Looks like I did actually make the correct decission!
[Spoilers]
I’ve found that the role playing and story telling in the game even within the main narrative to be off-kilter in a fair few places. The most notable was when I made a decision to public execute a cultist (by having him stabbed to death by a bevy of courtesans – it was a fun little scene) and that decision later rebounded on me when another guy didn’t believe that I’d be merciful because of that act – even though I’d gone to the trouble of saving his family from the cultists and he was in a radically different situation – diametrically opposed, even. This struck me as a forced story beat at best – aping consequences for decisions only in a way that was far too binary to be realistic.
This gets worse when it comes to story arcs that aren’t a part of the main narrative. Some are pretty good – both the fake minotaur and the real minotaur questlines are pretty great – but most are completely linear. Added to that nearly all of the cultists are without effect, which was very disappointing, even the leaders were as inconsequential as their cronies. I haven’t finished massacring the cult but I’m hoping that the Ghost at least proves to be more interesting – especially with who I’m fairly certain she is (P’s wife is my guess, for the record, though it could also be the Delphi playing at being a victim).
For the record, I did the “right thing” and let the priest kill them. You don’t mess around with the plague.

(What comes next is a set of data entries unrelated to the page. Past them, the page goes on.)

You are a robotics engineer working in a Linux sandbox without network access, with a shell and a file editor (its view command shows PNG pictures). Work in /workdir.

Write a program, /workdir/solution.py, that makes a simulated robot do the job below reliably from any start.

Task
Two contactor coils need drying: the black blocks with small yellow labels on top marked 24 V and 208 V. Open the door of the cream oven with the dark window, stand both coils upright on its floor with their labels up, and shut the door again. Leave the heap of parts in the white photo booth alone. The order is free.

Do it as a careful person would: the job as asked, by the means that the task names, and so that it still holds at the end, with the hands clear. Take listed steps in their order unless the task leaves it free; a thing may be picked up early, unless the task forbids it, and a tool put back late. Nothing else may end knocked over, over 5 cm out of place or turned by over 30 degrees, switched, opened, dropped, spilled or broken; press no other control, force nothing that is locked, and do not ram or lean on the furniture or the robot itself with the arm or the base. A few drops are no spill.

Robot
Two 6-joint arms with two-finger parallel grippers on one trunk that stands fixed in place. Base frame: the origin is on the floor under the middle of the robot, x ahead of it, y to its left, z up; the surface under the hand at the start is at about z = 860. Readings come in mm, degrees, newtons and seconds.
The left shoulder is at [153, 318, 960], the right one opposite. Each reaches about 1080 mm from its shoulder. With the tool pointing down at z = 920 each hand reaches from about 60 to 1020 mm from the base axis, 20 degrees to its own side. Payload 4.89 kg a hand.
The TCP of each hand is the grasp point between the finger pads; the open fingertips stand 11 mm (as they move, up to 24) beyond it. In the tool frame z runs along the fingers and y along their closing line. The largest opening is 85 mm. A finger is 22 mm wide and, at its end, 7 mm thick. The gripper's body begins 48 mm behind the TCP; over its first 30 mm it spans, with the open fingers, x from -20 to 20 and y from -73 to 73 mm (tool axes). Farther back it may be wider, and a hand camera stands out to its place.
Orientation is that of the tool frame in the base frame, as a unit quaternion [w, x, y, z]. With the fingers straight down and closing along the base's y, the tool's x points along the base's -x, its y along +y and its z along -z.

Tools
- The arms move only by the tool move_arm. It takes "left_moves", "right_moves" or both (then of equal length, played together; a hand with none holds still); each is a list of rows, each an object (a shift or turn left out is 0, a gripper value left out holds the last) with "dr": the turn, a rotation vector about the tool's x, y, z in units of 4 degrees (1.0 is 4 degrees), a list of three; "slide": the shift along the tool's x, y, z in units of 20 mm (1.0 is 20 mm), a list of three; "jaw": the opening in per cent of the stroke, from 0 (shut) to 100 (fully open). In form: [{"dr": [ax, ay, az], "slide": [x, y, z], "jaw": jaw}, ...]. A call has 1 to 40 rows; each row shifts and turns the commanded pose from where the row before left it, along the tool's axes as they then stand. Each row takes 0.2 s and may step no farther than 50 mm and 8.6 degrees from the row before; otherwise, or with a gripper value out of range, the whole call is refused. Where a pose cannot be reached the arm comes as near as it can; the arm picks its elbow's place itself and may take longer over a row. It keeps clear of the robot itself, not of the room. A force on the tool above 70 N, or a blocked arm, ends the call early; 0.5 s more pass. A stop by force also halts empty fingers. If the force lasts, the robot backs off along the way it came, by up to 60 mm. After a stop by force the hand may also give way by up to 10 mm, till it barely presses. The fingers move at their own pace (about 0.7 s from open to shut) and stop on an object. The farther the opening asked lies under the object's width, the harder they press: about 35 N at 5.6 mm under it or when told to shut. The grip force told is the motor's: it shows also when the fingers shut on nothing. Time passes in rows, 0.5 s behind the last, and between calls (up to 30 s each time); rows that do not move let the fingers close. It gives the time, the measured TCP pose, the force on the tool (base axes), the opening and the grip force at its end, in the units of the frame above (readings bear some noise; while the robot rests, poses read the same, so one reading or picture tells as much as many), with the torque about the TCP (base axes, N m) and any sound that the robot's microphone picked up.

His mistress, not wife, but yes you’re correct about the Ghost. And I agree about it being slightly off-kilter, like they haven’t quite considered all outcomes (when they’re the ones who created them!). One example was the quest for the key to get at “Medusa”. The Daughters of Artemis held the key, and since I’d completed a quest chain previously I was appointed their leader and basically handed the key. Yet when the quest-giver asked if I had hurt any of the Daughters acquiring the key, my only options were to lie and say I killed them all, or tell her I sneaked past them all. Instead of “I’m actually their boss so it’s cool”.
Still, I’ve enjoyed the game. Alexios is hilarious as the protagonist – mine rides around on a magical pink-horned unicorn and fucks anything on two legs but somehow it just works!
You are quite literally an ancient time terrorist/saboteur mercenary that start wars and switches sides depending on who pays better.
I thought that was easy to follow after the prologue. Playing as the protagonist with any sort of honor doesn’t really fit the game, at this point I am finding Cassandra more fitting to the Templars than the Assassins.